Kemoterapi çoğunlukla radyoterapi ile eş zamanlı olarak uygulanır (kemoradyoterapi). Bazı vakalarda eğer tümör çok büyükse önceden kemoterapi uygulanıp tümör geriledikten sonra radyoterapi ile eş zamanlı devam edilir (neoadjuvan kemoterapi).
Eğer kanser uzak organlara yayıldıysa sadece kemoterapi uygulanabilir. (palyatif kemoterapi)
-Hedefe Yönelik Tedavi – Akıllı İlaçlar, kemoterapi ilaçları vücuttaki tüm hücrelere etki ederken akıllı ilaçlar tümörün belli özelliklerinin üzerinden etki eder. O nedenle yan etkileri daha azdır.
En sık kullanılan akıllı ilaç Setuksimab, epidermal büyüme faktör reseptörünü (EGFR) hedefleyen monoklonal bir antikordur. Nazofarinks kanseri olan hücrede bazen büyümeyi hızlandırabilecek kadar çok sayıda EGFR bulunur. Setuksimab EGFR’deki hızlı büyümeyi yavaşlatır veya durdurur. Bu ilaç kemoterapi ve/veya radyoterapi ile birlikte kullanılır.
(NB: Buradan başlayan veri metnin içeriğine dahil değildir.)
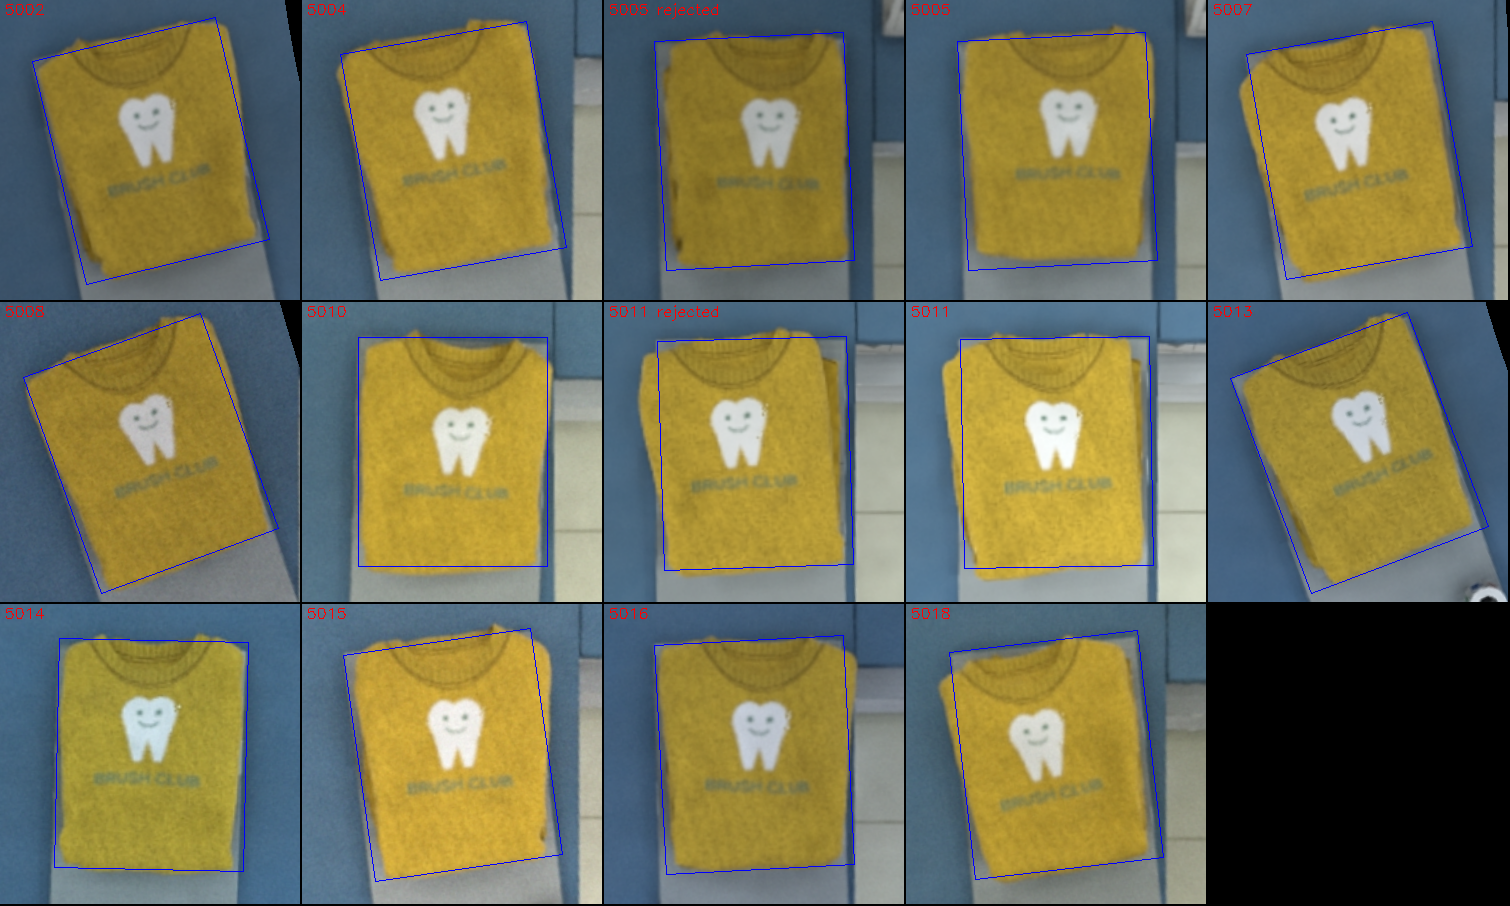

Nazofarenks Kanserinde İmmünoterapi ağırlıklı olarak metastatik hastalıkta kullanılır. İmmünoterapi ilaçları tümör hücresine direk etki etmez, kanser hücresini ‘’kendi hücresi’’ zanneden immün sisteme ‘’düşman’’ olarak tanıtıp onu yok etmesini sağlar. Etki oranı yüksek, yan etkileri düşüktür.
Pembrolizumab, camrelizumab, toripalimab metastatik nezofarenks kanserinde kullanılabilen immünoterapi ilaçlarıdır.
Nazofarenks Kanserinde Hipertermi Tedavisi, temelinde dokunun 39-44 dereceye kadar ısıtılıp kanser hücrelerinin daha dayanıksız olması nedeni ile daha hızlı ölmesini sağlamaktır. Baş ve boyun kanserleri tedavisi için hipertermi, radyoterapi ile birlikte uygulanabilir. Tümör gerilemesini %20-25 oranında arttırabilir.